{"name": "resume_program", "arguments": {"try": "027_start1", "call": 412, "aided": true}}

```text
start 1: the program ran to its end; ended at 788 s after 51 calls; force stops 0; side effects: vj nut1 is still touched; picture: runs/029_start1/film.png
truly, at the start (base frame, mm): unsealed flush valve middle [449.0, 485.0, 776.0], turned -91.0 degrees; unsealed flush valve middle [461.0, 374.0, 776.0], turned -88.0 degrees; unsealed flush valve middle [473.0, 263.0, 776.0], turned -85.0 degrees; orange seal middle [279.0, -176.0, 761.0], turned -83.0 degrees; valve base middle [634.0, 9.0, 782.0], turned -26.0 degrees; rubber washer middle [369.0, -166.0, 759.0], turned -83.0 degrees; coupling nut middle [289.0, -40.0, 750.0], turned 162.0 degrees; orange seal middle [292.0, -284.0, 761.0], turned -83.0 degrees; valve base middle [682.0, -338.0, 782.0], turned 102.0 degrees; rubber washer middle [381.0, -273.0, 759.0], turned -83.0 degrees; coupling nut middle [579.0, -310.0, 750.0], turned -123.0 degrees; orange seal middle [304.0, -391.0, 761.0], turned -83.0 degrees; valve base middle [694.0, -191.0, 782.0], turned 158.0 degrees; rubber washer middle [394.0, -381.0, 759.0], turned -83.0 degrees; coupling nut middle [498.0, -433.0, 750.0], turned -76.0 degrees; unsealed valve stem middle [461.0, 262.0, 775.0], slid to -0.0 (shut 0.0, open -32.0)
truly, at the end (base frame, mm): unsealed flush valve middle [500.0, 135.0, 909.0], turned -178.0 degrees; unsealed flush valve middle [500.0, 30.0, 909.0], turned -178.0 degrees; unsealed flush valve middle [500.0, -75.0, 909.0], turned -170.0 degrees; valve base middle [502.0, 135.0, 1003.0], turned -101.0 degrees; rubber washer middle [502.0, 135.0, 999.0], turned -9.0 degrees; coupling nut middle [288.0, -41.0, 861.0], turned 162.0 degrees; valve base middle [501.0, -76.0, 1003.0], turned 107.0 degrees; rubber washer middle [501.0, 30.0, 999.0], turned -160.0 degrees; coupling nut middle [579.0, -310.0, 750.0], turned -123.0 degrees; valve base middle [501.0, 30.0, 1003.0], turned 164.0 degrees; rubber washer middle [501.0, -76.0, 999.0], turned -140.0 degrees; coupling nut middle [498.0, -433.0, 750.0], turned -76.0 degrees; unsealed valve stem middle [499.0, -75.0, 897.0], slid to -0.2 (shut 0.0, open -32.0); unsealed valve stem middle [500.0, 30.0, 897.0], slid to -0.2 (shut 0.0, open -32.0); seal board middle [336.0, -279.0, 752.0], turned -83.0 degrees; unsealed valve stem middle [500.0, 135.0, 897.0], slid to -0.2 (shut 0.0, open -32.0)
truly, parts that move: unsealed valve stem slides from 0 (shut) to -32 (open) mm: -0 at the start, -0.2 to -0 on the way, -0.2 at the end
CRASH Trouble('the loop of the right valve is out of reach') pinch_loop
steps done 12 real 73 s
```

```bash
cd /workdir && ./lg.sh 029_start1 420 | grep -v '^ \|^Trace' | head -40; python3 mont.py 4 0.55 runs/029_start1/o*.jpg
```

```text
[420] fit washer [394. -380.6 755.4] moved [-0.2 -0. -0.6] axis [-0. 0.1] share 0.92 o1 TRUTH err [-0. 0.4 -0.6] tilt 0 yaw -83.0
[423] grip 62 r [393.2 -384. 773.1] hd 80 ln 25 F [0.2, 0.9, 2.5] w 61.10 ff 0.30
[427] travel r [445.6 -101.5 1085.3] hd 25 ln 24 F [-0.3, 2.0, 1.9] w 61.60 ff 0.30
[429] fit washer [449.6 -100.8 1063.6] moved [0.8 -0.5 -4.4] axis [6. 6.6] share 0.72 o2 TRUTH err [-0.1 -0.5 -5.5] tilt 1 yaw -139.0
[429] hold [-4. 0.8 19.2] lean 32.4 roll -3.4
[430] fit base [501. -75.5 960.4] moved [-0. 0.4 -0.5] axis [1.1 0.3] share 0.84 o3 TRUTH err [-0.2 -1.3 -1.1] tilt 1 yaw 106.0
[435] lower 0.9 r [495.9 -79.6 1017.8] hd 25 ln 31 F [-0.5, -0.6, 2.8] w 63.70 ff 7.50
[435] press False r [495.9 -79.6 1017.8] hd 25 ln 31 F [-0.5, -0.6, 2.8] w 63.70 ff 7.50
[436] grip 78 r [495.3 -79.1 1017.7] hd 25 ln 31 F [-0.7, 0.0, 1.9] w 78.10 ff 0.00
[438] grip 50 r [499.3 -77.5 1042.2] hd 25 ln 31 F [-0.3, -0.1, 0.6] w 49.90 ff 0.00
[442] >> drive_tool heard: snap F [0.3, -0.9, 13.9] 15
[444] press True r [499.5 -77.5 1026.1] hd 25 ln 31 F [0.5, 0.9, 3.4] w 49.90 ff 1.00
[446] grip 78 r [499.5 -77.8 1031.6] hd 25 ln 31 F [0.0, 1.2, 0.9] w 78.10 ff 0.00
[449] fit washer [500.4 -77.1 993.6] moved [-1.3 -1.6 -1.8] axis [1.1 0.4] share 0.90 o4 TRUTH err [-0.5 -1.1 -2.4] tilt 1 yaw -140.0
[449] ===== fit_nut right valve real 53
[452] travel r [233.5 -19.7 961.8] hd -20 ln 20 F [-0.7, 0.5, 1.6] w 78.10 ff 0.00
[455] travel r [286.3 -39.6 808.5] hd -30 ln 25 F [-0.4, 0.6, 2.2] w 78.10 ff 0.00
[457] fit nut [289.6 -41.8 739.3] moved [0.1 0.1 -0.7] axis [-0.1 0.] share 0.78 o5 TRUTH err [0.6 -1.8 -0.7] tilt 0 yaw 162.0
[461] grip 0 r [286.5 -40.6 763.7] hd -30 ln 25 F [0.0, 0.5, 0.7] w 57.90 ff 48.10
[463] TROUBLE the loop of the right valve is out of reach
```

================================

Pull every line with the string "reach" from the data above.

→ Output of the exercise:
CRASH Trouble('the loop of the right valve is out of reach') pinch_loop
[463] TROUBLE the loop of the right valve is out of reach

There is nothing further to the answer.